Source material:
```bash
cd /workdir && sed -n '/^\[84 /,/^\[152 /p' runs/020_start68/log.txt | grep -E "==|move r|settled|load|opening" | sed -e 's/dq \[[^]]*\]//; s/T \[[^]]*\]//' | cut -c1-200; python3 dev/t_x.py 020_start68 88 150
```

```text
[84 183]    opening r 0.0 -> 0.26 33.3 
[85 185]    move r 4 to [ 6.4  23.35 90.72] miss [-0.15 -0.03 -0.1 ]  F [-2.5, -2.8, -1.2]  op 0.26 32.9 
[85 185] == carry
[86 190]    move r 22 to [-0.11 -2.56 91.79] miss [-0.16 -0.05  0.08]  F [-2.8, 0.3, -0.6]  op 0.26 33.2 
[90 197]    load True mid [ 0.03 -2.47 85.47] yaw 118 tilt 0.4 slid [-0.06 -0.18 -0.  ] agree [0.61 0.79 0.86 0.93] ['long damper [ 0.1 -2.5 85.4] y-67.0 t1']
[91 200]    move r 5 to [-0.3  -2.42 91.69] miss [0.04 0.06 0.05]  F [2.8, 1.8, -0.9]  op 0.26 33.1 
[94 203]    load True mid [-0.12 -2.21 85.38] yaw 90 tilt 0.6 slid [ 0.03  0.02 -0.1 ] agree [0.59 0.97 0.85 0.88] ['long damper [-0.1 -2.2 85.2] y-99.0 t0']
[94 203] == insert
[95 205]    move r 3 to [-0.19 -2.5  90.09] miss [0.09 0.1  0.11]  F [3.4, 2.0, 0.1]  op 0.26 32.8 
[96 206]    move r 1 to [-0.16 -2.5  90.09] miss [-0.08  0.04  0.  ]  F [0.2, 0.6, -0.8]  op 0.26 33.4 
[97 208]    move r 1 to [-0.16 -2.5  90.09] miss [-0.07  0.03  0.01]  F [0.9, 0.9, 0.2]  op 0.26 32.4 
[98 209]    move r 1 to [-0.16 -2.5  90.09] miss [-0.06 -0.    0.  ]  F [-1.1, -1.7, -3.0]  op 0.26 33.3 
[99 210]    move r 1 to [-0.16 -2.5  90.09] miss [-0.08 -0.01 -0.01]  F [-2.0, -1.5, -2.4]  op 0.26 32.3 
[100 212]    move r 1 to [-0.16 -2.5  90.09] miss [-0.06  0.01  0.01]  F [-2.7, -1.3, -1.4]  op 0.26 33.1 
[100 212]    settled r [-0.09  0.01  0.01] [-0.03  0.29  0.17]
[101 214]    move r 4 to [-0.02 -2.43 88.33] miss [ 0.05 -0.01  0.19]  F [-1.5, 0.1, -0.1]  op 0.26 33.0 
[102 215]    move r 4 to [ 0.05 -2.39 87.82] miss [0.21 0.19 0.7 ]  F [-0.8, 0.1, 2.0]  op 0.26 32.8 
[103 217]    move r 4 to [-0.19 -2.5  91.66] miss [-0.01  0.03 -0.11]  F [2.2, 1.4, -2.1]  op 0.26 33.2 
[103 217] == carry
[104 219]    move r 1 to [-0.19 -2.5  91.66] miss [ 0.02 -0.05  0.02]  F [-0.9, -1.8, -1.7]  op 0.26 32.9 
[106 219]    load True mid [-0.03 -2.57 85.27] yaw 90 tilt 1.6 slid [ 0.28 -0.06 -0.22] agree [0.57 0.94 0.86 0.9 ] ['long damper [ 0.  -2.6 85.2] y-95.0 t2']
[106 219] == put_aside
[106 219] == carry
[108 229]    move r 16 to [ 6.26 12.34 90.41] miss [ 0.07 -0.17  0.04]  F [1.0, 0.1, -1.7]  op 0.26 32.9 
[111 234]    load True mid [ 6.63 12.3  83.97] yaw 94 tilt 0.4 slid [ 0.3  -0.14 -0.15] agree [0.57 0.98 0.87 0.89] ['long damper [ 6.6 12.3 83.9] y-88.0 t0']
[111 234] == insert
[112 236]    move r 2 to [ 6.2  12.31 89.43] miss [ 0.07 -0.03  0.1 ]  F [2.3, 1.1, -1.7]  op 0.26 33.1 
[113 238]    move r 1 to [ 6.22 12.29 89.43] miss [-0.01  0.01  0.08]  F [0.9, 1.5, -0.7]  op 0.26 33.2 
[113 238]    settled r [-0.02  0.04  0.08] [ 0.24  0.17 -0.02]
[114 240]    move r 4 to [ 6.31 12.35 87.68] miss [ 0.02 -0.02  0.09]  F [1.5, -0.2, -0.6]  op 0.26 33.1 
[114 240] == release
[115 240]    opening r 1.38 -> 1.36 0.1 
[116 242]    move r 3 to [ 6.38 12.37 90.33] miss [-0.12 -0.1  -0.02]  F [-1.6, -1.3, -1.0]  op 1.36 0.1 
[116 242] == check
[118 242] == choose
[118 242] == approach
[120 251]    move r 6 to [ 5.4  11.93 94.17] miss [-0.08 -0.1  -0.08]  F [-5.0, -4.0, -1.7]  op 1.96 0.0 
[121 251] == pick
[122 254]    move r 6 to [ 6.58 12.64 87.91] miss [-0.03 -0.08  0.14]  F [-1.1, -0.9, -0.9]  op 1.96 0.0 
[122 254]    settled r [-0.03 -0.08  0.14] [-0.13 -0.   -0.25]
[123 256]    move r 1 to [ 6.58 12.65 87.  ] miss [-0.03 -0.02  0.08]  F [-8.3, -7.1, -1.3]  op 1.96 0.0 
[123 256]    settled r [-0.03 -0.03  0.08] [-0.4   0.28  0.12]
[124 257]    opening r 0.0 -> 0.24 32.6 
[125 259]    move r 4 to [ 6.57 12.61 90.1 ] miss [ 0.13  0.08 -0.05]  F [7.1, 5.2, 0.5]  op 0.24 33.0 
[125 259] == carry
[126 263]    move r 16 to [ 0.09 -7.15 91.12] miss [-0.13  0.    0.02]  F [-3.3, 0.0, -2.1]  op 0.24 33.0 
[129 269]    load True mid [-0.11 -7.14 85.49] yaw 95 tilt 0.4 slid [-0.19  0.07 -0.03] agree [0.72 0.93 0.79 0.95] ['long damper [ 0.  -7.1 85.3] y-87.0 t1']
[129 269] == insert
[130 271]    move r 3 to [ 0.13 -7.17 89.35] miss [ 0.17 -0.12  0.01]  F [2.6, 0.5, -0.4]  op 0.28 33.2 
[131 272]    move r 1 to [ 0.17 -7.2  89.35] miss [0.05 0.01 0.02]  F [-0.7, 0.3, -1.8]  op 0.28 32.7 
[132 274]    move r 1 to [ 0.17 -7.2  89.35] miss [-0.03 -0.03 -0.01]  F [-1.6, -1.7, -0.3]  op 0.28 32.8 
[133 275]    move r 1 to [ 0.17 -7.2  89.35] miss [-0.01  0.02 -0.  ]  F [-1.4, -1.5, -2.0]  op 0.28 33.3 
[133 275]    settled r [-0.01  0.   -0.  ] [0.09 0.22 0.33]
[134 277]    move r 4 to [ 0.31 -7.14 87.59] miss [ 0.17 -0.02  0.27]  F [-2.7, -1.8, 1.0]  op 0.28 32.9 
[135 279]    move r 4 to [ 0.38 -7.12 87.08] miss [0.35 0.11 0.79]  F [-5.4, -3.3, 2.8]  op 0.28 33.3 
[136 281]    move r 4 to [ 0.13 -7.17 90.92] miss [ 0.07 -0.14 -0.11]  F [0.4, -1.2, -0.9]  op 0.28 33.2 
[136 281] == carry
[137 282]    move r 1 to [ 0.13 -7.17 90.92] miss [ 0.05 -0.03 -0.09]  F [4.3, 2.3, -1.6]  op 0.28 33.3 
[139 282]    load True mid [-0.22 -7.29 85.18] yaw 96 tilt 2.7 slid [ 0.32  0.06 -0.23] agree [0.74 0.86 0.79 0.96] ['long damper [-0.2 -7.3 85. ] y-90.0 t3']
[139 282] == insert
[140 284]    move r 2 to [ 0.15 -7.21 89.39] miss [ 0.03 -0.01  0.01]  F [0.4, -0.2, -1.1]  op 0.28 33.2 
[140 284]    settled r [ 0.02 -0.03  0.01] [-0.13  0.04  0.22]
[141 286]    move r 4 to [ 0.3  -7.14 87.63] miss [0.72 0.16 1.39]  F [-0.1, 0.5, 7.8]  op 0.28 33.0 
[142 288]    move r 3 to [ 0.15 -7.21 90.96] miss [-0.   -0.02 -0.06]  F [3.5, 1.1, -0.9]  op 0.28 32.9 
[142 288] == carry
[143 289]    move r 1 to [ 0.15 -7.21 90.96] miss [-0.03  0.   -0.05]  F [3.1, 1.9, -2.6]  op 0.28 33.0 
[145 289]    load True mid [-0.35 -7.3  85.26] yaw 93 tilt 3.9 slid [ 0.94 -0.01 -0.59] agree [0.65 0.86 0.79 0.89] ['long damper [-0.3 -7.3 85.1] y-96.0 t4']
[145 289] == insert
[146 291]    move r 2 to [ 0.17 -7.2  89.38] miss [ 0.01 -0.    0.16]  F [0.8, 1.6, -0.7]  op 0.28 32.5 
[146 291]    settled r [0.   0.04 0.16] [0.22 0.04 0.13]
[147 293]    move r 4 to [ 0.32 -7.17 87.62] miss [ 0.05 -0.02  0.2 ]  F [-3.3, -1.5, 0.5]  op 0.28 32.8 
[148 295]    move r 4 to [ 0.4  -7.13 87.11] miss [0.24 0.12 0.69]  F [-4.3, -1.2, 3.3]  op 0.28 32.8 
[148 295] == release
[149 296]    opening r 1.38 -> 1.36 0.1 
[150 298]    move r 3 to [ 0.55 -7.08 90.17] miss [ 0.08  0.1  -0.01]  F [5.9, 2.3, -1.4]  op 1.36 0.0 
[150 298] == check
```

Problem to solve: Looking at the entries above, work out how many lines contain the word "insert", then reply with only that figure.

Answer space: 5